Aging adults with disabilities often deteriorate mentally or physically while in the hospital, even if they recover from their original illness or injury. Research shows that elder patients end up in a worse state than when they are brought in. These people are better off in a senior community in Woodstock, GA, where they can receive personalized care, as well as medical attention.
Moving to a retirement community can provide seniors with disabilities a more comfortable and supportive environment for speedy recovery. Similarly, aging adults receive access to the services and support they need to maintain their independence and well-being.

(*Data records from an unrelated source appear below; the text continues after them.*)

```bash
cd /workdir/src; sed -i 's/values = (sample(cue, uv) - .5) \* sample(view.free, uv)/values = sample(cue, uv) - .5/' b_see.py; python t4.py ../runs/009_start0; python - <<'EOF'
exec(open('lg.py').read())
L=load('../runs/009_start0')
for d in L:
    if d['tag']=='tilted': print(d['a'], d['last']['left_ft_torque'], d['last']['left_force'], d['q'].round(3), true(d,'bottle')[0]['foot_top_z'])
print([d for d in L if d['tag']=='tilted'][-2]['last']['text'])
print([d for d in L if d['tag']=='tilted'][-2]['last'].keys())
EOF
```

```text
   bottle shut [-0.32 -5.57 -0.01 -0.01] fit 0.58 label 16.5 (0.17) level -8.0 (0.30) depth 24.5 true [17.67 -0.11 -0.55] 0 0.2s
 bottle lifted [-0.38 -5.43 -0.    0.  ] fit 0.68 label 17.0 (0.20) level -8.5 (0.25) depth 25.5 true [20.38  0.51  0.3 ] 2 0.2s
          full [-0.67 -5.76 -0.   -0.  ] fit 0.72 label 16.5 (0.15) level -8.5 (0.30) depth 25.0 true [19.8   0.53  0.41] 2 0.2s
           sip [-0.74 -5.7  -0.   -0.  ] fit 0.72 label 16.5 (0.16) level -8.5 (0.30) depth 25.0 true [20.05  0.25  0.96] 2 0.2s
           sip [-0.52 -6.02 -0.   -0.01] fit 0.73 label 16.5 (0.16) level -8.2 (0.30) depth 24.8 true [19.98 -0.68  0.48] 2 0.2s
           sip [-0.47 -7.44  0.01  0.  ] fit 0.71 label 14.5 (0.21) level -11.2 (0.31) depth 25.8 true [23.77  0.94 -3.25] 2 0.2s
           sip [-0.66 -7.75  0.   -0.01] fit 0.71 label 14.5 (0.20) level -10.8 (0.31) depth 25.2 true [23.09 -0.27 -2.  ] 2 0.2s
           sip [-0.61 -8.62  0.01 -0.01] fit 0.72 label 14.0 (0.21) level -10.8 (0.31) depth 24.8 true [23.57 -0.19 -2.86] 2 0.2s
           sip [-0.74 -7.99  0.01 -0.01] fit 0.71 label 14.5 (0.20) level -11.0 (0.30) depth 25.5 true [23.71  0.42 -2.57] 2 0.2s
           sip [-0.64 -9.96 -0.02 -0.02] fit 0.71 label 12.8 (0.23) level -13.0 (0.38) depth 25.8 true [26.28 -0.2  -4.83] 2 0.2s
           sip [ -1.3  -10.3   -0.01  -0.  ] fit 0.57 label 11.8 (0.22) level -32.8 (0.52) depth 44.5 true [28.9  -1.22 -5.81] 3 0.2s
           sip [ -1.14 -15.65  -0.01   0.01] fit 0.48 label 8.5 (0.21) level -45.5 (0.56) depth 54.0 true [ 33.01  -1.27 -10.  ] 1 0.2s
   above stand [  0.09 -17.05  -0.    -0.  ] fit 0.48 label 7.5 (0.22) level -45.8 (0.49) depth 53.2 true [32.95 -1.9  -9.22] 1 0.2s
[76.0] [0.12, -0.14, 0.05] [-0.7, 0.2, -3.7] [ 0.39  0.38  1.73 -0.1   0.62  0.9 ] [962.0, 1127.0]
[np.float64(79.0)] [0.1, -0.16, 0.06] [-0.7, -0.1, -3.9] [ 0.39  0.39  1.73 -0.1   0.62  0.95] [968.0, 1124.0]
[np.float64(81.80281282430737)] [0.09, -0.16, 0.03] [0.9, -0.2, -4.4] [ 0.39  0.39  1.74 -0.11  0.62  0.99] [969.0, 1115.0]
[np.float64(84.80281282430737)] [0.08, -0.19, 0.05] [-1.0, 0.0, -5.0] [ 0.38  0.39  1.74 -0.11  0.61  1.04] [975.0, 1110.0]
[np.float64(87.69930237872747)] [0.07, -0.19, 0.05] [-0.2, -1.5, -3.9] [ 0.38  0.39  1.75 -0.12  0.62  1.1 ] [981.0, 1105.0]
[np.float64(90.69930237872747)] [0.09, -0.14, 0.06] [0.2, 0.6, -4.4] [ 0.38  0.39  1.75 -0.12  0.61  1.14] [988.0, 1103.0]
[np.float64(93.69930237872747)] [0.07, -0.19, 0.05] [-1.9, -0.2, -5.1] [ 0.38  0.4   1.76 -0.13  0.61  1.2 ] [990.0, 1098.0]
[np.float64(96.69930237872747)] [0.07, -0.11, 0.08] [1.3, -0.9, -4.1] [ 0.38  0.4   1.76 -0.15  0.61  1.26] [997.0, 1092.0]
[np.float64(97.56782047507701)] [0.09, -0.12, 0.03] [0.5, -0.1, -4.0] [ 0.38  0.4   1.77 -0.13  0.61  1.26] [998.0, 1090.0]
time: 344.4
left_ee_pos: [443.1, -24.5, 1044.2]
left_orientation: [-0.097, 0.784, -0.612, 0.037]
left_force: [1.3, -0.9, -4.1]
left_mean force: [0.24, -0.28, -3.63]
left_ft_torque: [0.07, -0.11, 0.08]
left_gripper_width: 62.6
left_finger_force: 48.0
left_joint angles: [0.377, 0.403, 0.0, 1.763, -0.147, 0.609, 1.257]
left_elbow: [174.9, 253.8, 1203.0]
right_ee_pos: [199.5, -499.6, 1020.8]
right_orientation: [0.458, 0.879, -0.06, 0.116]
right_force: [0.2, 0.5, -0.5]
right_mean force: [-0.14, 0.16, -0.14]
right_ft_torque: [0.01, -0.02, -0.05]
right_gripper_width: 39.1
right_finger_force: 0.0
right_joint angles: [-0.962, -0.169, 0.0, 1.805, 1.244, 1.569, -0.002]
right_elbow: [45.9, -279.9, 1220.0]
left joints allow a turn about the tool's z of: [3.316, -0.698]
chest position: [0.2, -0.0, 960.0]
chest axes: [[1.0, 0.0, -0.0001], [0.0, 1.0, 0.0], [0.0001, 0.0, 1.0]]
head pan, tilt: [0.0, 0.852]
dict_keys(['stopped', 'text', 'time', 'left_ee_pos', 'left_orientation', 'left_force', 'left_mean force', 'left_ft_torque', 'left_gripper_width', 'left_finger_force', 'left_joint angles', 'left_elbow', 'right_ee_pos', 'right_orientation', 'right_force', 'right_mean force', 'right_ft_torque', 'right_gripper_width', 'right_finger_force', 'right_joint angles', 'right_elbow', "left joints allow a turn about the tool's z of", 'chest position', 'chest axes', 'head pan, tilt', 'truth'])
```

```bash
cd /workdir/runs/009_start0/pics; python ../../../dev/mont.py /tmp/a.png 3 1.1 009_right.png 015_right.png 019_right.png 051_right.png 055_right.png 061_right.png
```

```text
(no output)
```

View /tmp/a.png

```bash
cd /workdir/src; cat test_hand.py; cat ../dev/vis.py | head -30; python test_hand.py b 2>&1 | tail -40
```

Why Retirement Communities are Better than Hospitals
There are several reasons why aging adults with disabilities may prefer moving to a retirement community than staying in a hospital. Some of these reasons may include:
- Quality of life
Retirement communities are designed to meet the needs of older adults and offer a range of amenities and activities to enhance their quality of life. In contrast, hospital stays can be stressful, and may not provide the same level of comfort and support. Besides, hospitals don’t offer the same in-depth amenities that exist in senior living.
Senior living offers supportive services, which can help seniors with disabilities maintain their independence and continue to live independently for as long as possible.
Senior communities provide opportunities for seniors to interact with others and participate in social activities, which is important for maintaining mental and emotional well-being.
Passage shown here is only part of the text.